If you take the gold line subway into Chinatown (the first stop heading east from Grand Central), the subway exit leads you right to the corner of College and Spring streets. On the westside of College, you’ll see what looks almost like a warehouse. The grey building has several signs and you’ll see one that says “The Shop” in both English and Chinese. Head to the back of the building there and you’ll discover a treasure trove of kitchen items. Some are the cheap but useful variety, like brooms, plastic baskets, ladles, or dish racks, but look closely at the stainless steel pots and pans and you’ll find some great ones, at prices that could make a miser blush with glee. Try to contain your giddiness so you don’t end up taking home more than you can carry.

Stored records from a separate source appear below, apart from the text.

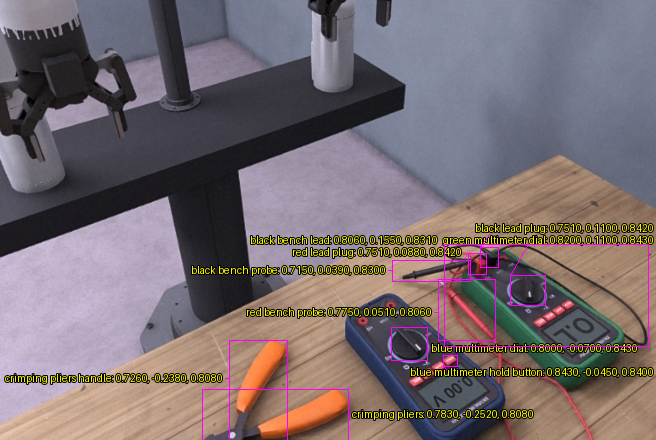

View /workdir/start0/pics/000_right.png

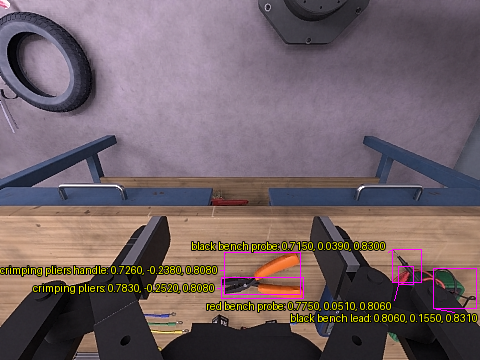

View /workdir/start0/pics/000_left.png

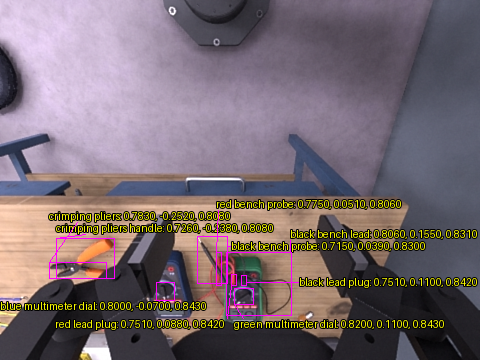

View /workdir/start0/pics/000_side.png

While not always displayed, the vendors here sell wonderful Kiwi brand knives. They are thin, extra sharp blades that make kitchen prep a dream. They cost less than it does to get a knife sharpened, so you might want to stock up, especially if getting here is a journey. The knives come in all sizes, from paring to large chef blades, pointed or squared tips. They’re cheap enough that you can have the entire set. You’ll also find a variety of dishes and kitchen tools. If there is something specific you are searching for, just ask. It’s easy to miss things hanging from the walls or tucked into corners.

Walk up to Broadway and just west of College Street. There you will find Tin Bo Co., Inc. Yan, or one of the other workers, can help you find ingredients, remedies, or your new favorite dried fruits. The prices are slightly higher here than other shops carrying similar foods and herbs, but Yan says, “That’s because it’s better quality.” The Job’s tears barley is definitely cleaner than higher priced ones you can find in health food stores, and the lotus seeds are unblemished and sweeter. (Both are touted to give you clear skin, in case you were wondering.) They have an in-store Chinese doctor who will take your pulse and tell you what’s causing your headache, digestive upset, or other complaint, then prescribe the proper Chinese medicine you can take home with you. If you love your new potion, or need more of anything they sell, Tin Bo will happily ship it. They have a huge selection of herbs, dried foods, teas, and ointments. One topical balm they sell comes from a very old recipe. It’s called Zheng Gu Shui, and is a popular item to have on hand for any type of bruise, strain, or sprain. It’s supposed to help ease pain while speed up healing.

Another shop to explore, and one that could easily get missed, is Tenren’s Tea Time. The best way to find it is walking down Hill Street because it is in the back of the Far East Plaza at 727 North Broadway. If they are not too busy, or you arrange it in advance, they’ll make you tea to try before you buy anything. Kelvin and Mai are happy to show you their different teas. Many come from the shops own farm in Taiwan. Kelvin explained that the owner Mr. Lee started the tea company more than 40 years ago with the intent of being international. They have shops in Taiwan and China, in addition to the Los Angeles one.

The most popular teas are the oolong and jasmine. Kelvin says that choosing a tea is “like beer. There are strong ones and light ones. You might want different tastes at different times.” He says if you steep the tea too long you bring out the bitter notes, so it is best to steep only for about three minutes. They have plenty of boxed teas in tea bags, but the bulk of their business is selling loose tea. Stop in and let them open the tremendous jars and take a whiff. You’ll likely want to take some home. Just in case you haven’t got a proper tea set to brew the best tasting tea, they’ve got many of those to choose from too.